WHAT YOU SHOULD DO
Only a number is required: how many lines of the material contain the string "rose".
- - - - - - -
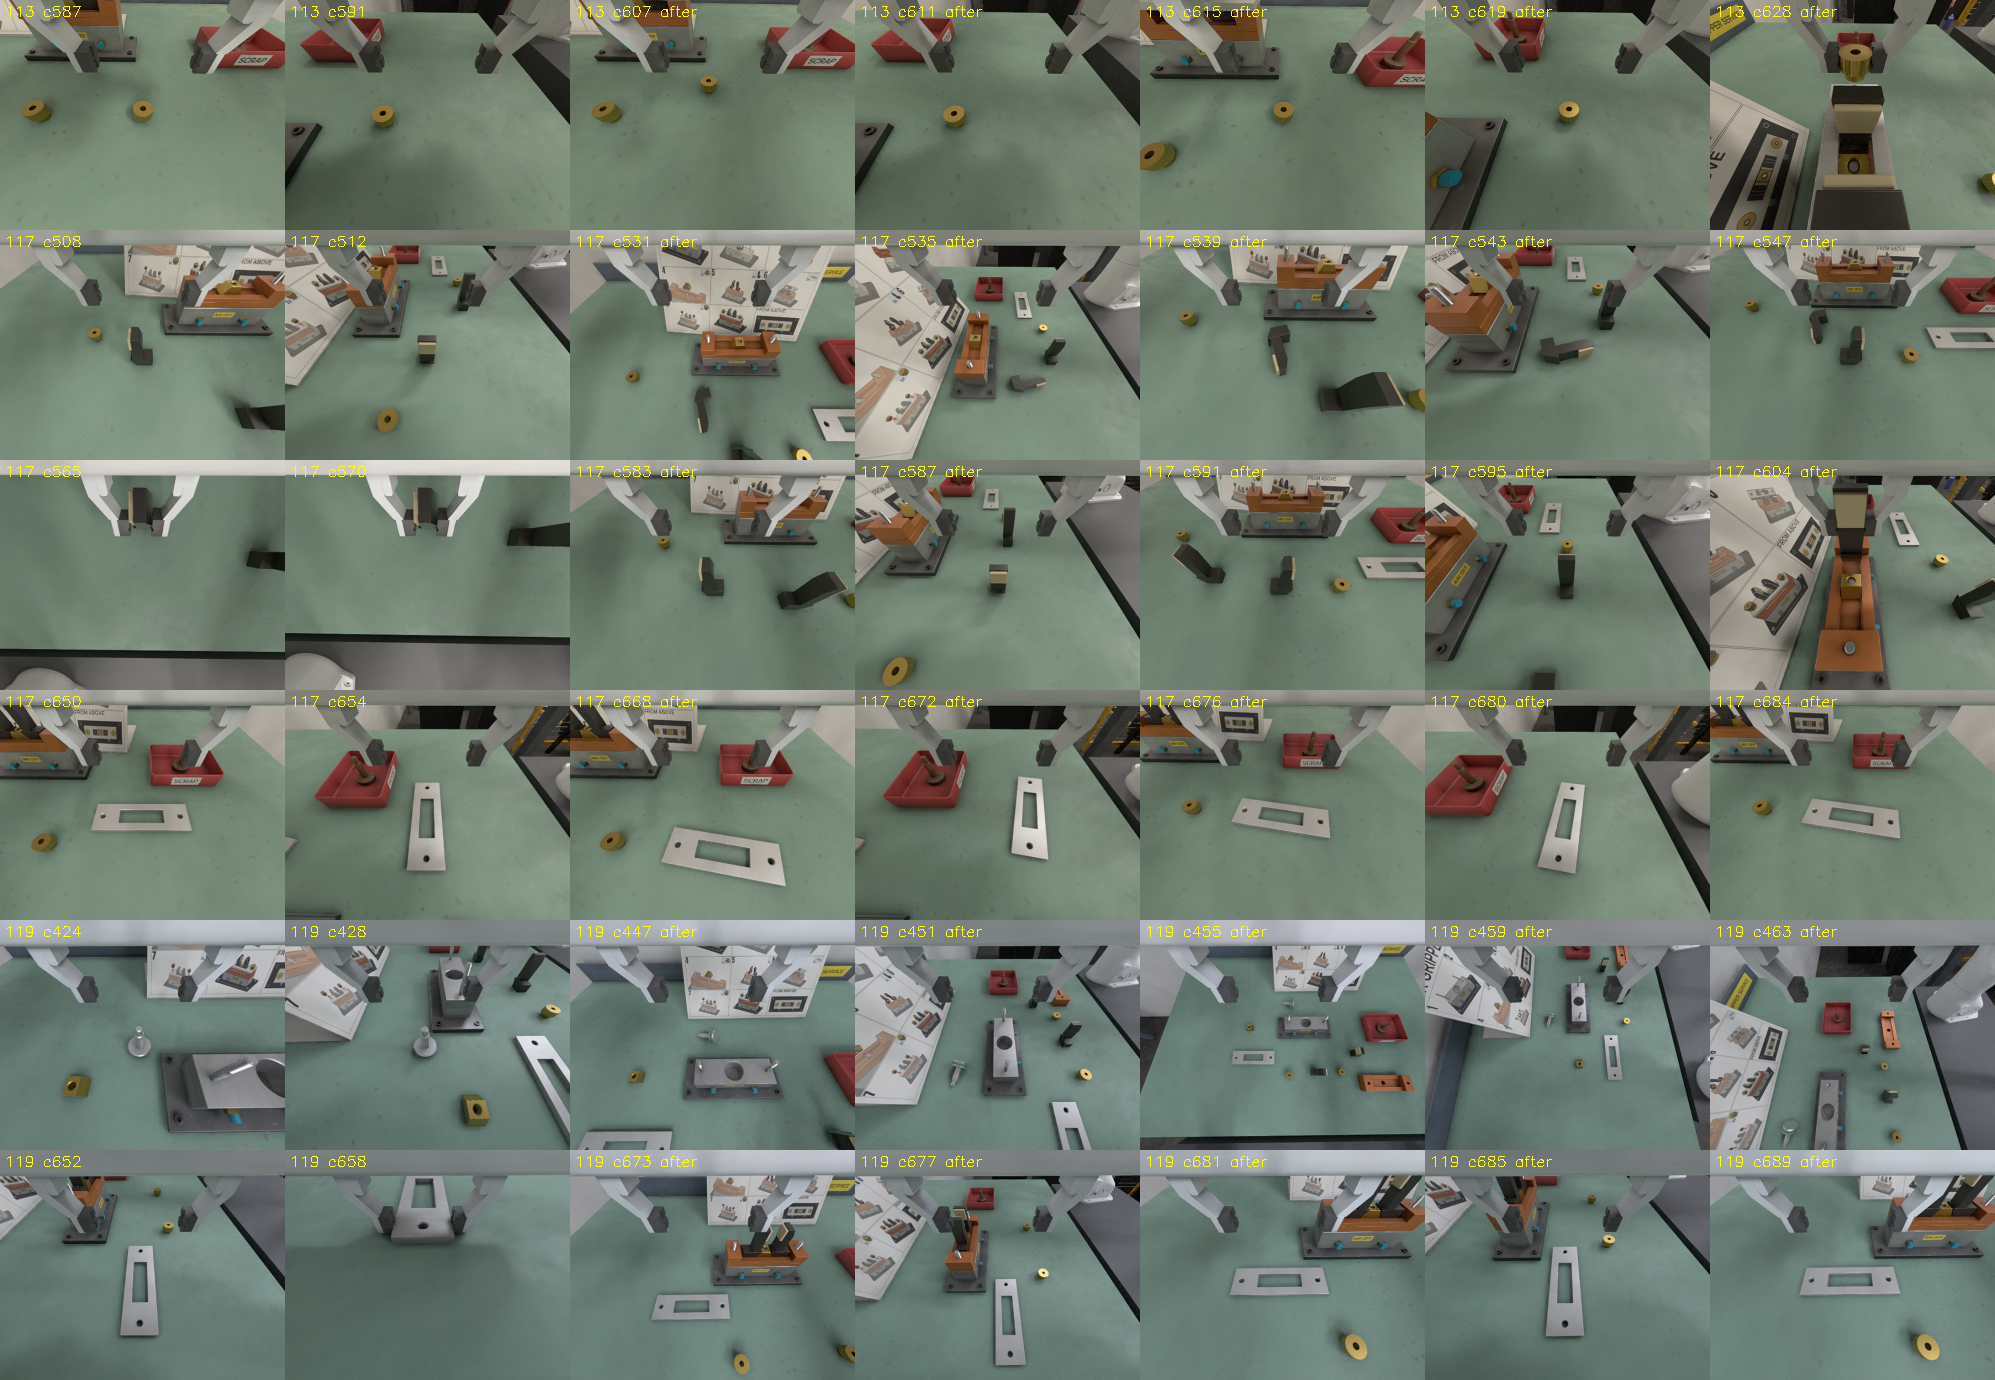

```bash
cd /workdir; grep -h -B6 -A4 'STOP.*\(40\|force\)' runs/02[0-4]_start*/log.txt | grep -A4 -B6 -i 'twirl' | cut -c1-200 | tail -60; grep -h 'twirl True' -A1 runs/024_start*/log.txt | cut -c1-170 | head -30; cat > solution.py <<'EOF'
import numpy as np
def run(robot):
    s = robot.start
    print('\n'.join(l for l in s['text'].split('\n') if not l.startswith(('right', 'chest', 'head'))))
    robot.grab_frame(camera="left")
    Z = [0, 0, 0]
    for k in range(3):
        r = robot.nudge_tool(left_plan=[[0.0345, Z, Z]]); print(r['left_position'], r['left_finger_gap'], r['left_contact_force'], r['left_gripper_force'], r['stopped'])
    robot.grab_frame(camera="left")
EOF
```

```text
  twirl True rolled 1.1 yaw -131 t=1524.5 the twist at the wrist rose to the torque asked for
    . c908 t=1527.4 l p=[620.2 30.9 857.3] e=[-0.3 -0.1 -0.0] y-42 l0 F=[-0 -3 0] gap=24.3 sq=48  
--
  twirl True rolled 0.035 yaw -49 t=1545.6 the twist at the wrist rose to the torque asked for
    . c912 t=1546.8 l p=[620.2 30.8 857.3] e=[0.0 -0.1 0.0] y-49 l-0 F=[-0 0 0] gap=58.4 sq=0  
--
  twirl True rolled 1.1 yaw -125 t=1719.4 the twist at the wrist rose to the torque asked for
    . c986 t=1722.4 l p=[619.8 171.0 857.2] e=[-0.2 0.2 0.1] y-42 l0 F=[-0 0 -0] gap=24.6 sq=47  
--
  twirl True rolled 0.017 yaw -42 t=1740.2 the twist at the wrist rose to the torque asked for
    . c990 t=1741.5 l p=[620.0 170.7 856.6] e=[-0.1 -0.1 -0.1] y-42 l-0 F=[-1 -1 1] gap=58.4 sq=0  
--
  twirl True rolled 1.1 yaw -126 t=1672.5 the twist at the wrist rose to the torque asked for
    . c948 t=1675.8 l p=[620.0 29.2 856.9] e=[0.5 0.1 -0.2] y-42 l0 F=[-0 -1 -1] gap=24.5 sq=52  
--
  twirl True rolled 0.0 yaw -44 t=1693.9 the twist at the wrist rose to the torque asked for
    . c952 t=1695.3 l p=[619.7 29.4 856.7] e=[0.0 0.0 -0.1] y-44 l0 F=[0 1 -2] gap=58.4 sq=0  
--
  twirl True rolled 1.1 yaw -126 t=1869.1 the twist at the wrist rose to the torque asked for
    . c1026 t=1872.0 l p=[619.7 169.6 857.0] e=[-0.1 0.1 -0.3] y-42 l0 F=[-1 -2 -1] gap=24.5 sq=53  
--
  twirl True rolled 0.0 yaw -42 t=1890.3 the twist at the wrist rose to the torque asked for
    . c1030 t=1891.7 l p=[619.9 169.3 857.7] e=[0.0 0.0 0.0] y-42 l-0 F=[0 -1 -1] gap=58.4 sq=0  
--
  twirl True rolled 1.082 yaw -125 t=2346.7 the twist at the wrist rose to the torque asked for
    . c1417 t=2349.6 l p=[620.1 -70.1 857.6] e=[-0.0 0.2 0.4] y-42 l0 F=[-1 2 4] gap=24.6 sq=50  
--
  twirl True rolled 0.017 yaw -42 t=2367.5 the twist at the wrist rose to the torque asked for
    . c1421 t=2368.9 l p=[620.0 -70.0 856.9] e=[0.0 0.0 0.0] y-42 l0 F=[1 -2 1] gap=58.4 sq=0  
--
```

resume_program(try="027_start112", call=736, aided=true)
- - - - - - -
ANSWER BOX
10